El teniente Ferrer cerró la
puerta que comunicaba el sótano con el resto del edificio y apoyó en ella su
cabeza canosa. Dedicó un último recuerdo a sus compañeros, y cerró la puerta
con una desmedida cadena enlazada a un candado enorme, cuya única llave
destruiría con una cizalla en cuanto llegara al parque móvil.

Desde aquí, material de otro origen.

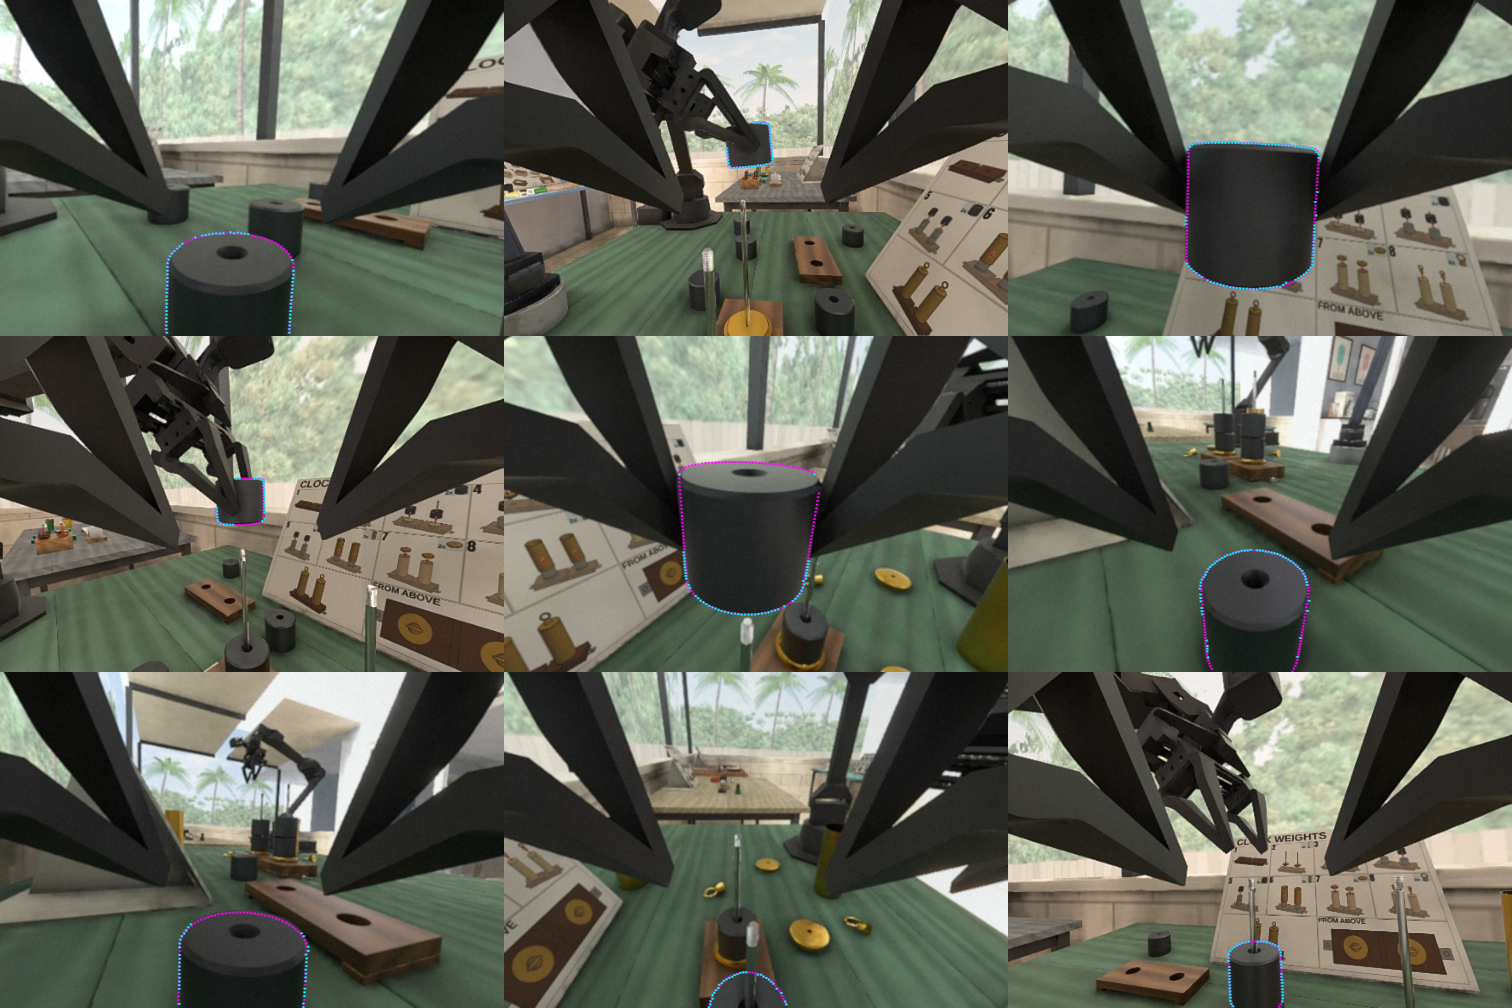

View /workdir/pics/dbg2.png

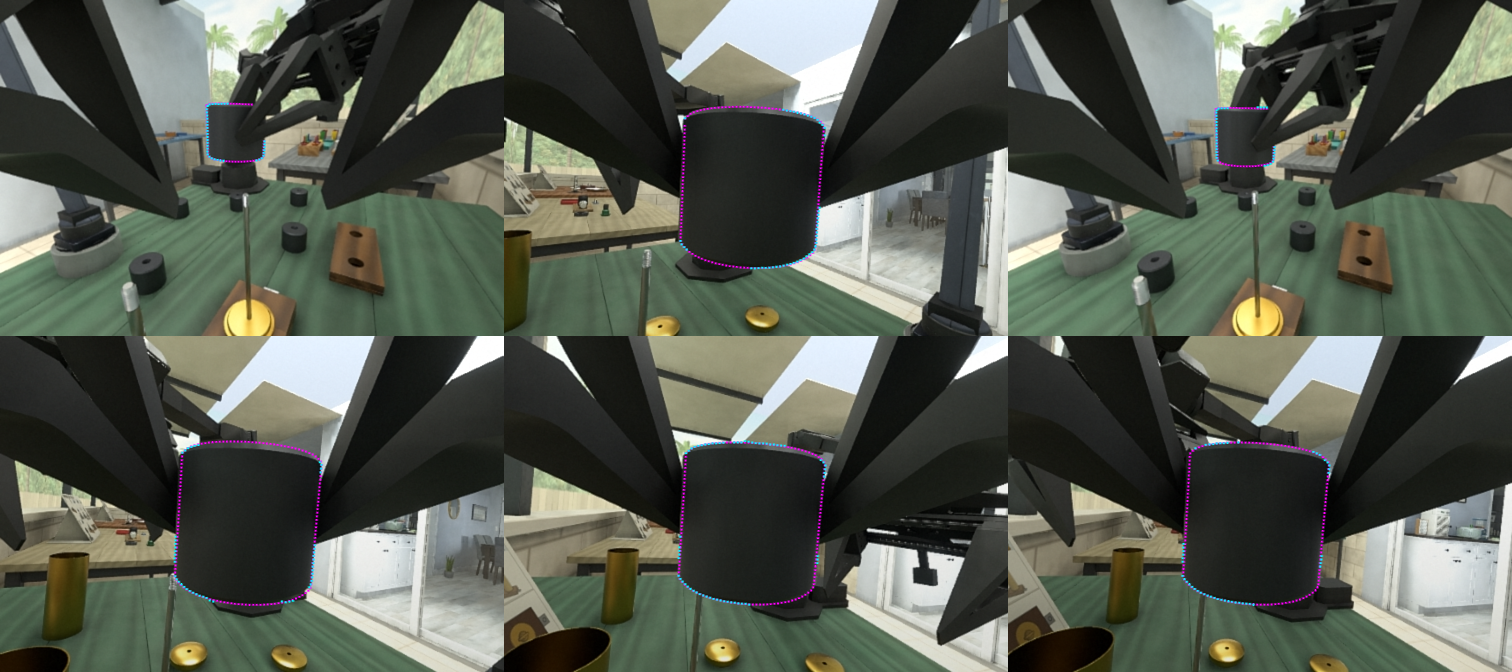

Aquella noche apenas durmió, no
paraban de correr por su mente las imágenes de sus compañeros descolgando del
techo aquel sillón frailero durante su primera visita al sótano. Los recuerdos
se superponían en su cabeza como fotogramas cinematográficos, primero uno,
después el otro. Ambos jóvenes bomberos acudieron a esa casa a escondidas, sin
contárselo a nadie, como si algo les indujera de forma enfermiza a volver a
aquel sótano, a aquel sillón. Después, entre la nebulosa que producía la
duermevela, el teniente Ferrer pudo ver a aquella bella mujer desnuda que les
llamaba, que utilizaba al niño para atraer a su guarida a hombres jóvenes a los
que convencía con artimañas ancestrales para que tomaran su cuerpo sobre aquel
sillón.
Estaba amaneciendo cuando un
pesado olor de almizcle y humedad invadió la habitación del teniente Ferrer secándole
la garganta, haciendo que su tos sonara agrietada y rotunda, hasta que
finalmente se quedó profundamente dormido. Desde aquella noche el teniente
Ferrer nunca más volvería a tener pesadillas con aquel niño perdido.